Premium (World), Ribnitz-Damgarten

Das Trauma von Rostock-Lichtenhagen

Historiker bezeichnen die fremdenfeindlichen Angriffe vom 22. bis zum 26. August 1992 in Rostock-Lichtenhagen als die massivsten der deutschen Nachkriegsgeschichte. Mehrere hundert rechtsextreme Randalierer machten Stimmung gegen das Asylbewerberheim in der Mecklenburger Allee, in dem sich auch die Zentrale Aufnahmestelle für Asylbewerber Mecklenburg-Vorpommern (ZAst MV) befand. Anzumerken ist, dass der Plattenbau wegen der bunten Gestaltung einer Fassade als „Sonnenblumenhaus“ bezeichnet wird.
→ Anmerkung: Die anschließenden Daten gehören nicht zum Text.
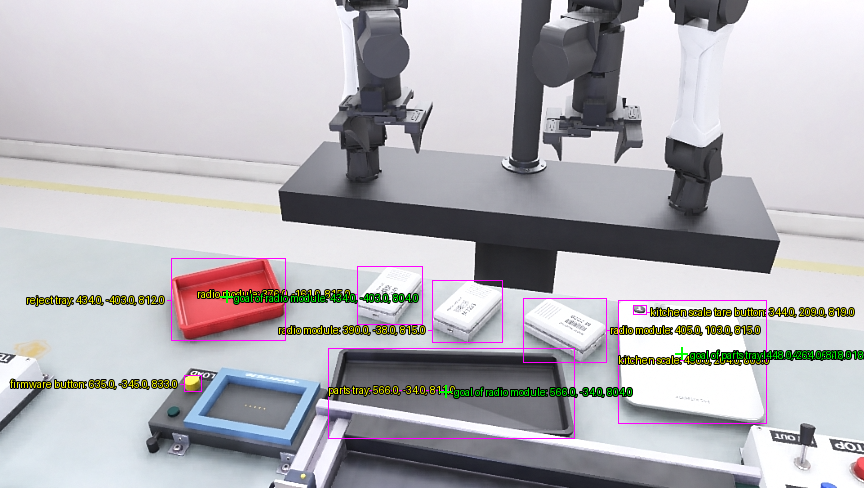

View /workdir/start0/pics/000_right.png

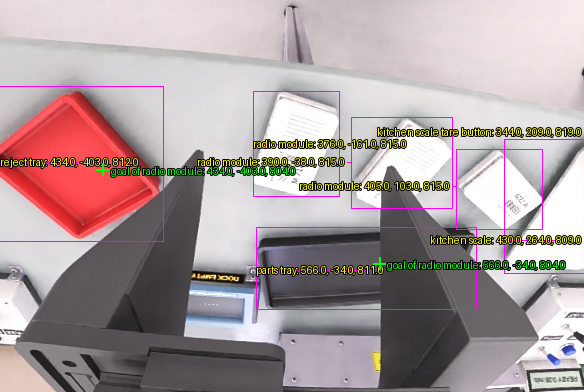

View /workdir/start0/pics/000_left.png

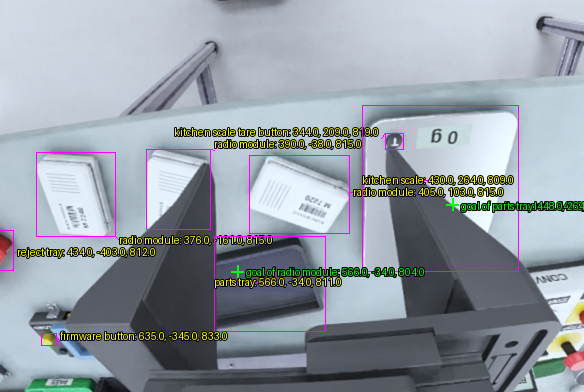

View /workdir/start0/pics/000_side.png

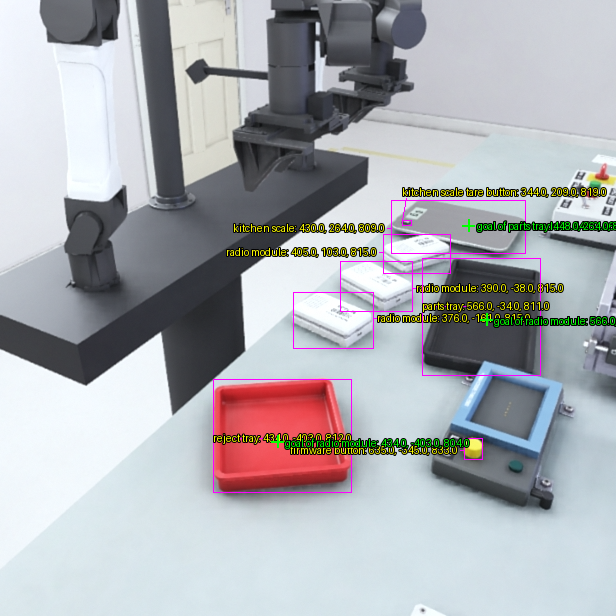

Für die Flüchtlinge wurde dieses markante und freundliche Wahrzeichen des Stadtteils zu einem Ort unheilvoller Geschehnisse: So waren sie gezwungen, monatelang in beengten Wohnverhälnissen zu leben, als Neuankömmlinge vor der ZAst zu kampieren - und das alles ohne hinreichende Lebensmittel- und Sanitärversorgung. Das bot jede Menge Konfliktstoff. Nicht nur in dieser Situation reagierten die politisch Verantwortlichen und die Behörden ratlos, überfordert und zum Teil sogar gleichgültig. Als Parolen wie „Deutschland den Deutschen“ und „Ausländer raus“ zu hören waren, Steine und Molotowcocktails flogen, flankierten bis zu teilweise 2.000 Schaulustige den Mob - eine große Menge applaudierte. Nach drei Tagen konnten die Asylbewerber der ZAst in Sicherheit gebracht werden. Die rechtsextremen Angriffe, die sich danach gegen ein daneben befindliches Wohnheim mit 115 vietnamesischen Vertragsarbeitern richteten, eskalierten in solchem Maße, dass die Bewohner und ein Fernsehteam des ZDF von Anfang an um ihr Leben fürchten mussten. Unter Rufen wie „Wir kriegen Euch alle, jetzt werdet ihr geröstet“ warfen sie wieder Molotowcocktails und Steine. Nach einer Wikipedia Chronologie der Ereignisse stürmten die Rechtsextremisten mit Baseballschlägern die Eingangstür, zerschlugen in den unteren Etagen die Beleuchtung und die Einrichtung. Die bedrohten Menschen flüchteten über das Dach, um bei den deutschen Nachbarn Schutz zu suchen. Doch nur wenige öffneten die Türen. Im In- und Ausland sorgten die schweren ausländerfeindlichen Übergriffe in Rostock-Lichtenhagen im August 1992 für Aufmerksamkeit und Entsetzen.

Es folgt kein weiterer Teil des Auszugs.